By the time Sargent died in 1925, McKeller had settled into a career as a postal worker in Boston, achieving economic security. After Sargent's death, he wrote to the artist's executor seeking money to pay off a loan and received $10. In contrast, Sargent had received $40,000 as partial payment for the museum murals alone, testifying to the wealth gap between artist and muse.

McKeller married Noreina Elizabeth Meads in 1934, purchased a home in south Boston's Roxbury neighborhood, and lived there out of the public eye until his death on July 15, 1962. He was buried next to his wife in Mount Hope Cemetery in the Dorchester neighborhood nearby.

== Portrait ==
Sargent painted Nude Study of Thomas McKeller between 1917 and 1920. This oil on canvas painting depicts a nude McKeller seated, perched on a pillow, body tensed, legs akimbo, and head tilted back in a heroic pose in front of an aureole of amorphous feathery wings. His brown skin is bathed in rich golden light. The painting may have started out as a study for Prometheus. Sargent never publicly exhibited the portrait but kept it on display in his studio. New York Times art critic Holland Cotter observed, "It's a transfixed and transfixing image, sensual, aspirational. And I would say homoerotic." Curator Guy McElroy described the portrait as "redolent with a fluid naturalism and heroic posture." Historian Michael Henry Adams deemed it "resonant of a conception of not just black humanity but of an African American nobility."

After Sargent's death, the painting, dubbed Portrait of a Negro Nude, wound up at the Museum of Fine Arts.

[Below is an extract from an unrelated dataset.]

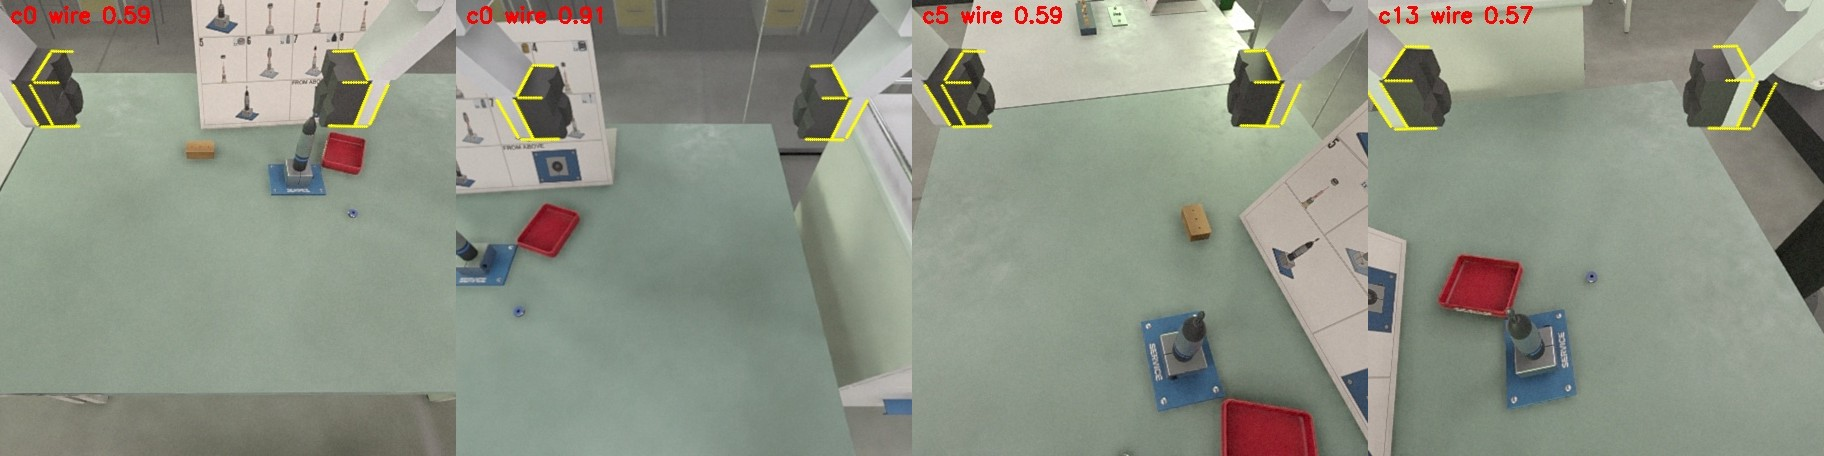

In 1932, William James Jr., a painter and nephew of Henry James, took possession of the painting, possibly to use in teaching. The painting disappeared for decades, until curator Trevor Fairbrother noticed it in storage at the Boston Athenæum and purchased it for the Museum of Fine Arts in 1986. In 1995, Yusef Komunyakaa published "Nude Study", his poetic response to the portrait, in The Kenyon Review.

In 2020, the Isabella Stewart Gardner Museum's exhibition "Boston's Apollo: Thomas McKeller and John Singer Sargent," featuring the portrait, received critical acclaim in The Guardian, The New York Times, The Burlington Magazine, and Apollo.